Biostimulants : Entre promesses agronomiques et réalités scientifiques

Depuis 2022, les biostimulants bénéficient d’un cadre européen harmonisé qui définit leurs effets et conditions de mise sur le marché. Mais derrière cet encadrement réglementaire, la recherche pointe encore des zones d’ombre.

Gros plan sur une personne en train de faire des tests dans un laboratoire - Illustration Biostimulants : Entre promesses agronomiques et réalités scientifiques
Les biostimulants sont parfois homologués uniquement à la suite d'essais 
en laboratoire. | © Pixabay

Depuis juillet 2022, le règlement UE 2019/1009 harmonise au niveau européen la définition des produits biostimulants et les reconnaît comme une catégorie spécifique des intrants agricoles.

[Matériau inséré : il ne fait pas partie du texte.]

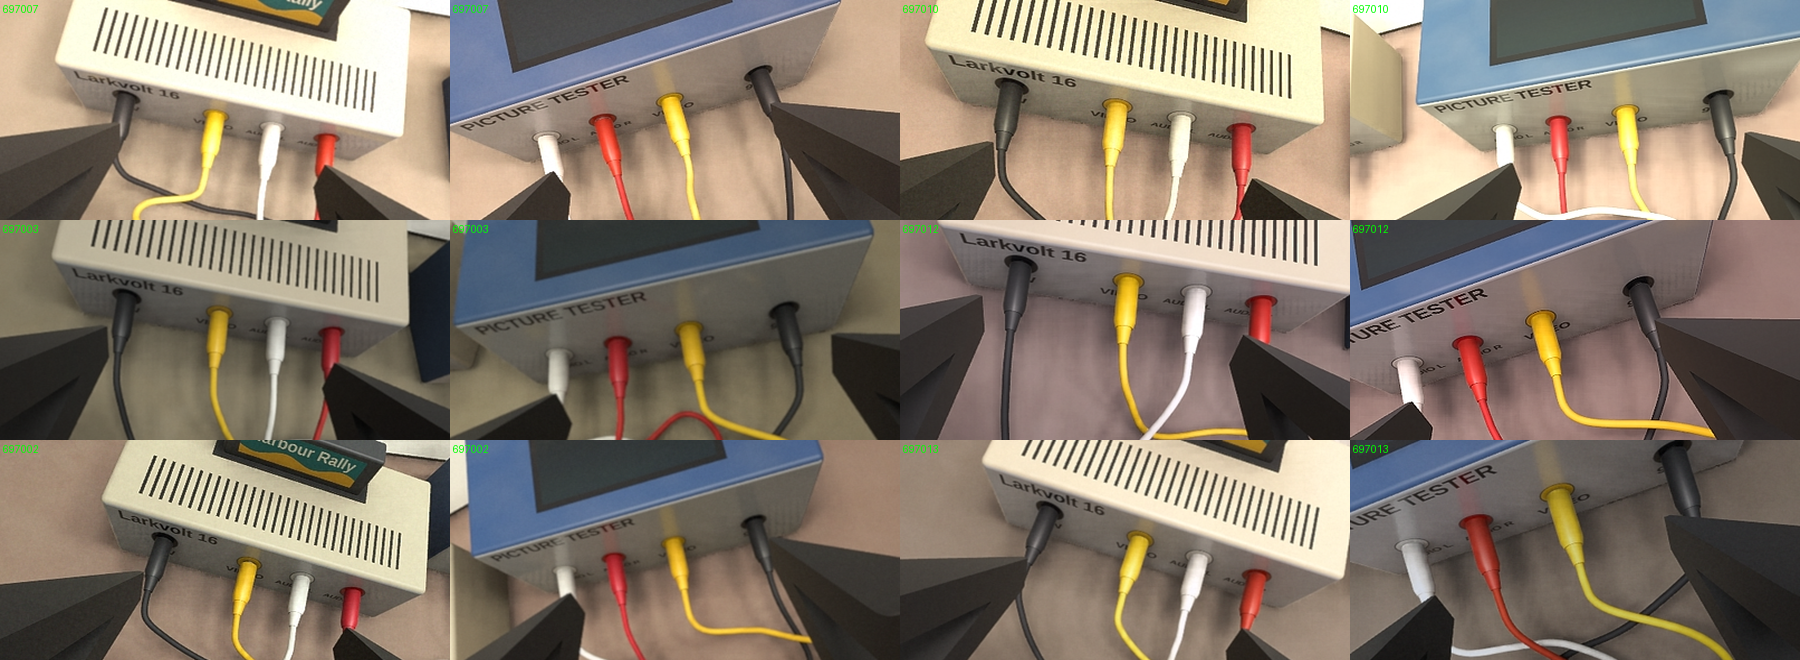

Cette norme encadre également leur commercialisation. Depuis 2022, un biostimulant est donc officiellement défini comme « un produit qui stimule les processus de nutrition des végétaux indépendamment des éléments nutritifs qu’il contient, dans le seul but d’améliorer une ou plusieurs des caractéristiques des végétaux ou de leur rhizosphère. »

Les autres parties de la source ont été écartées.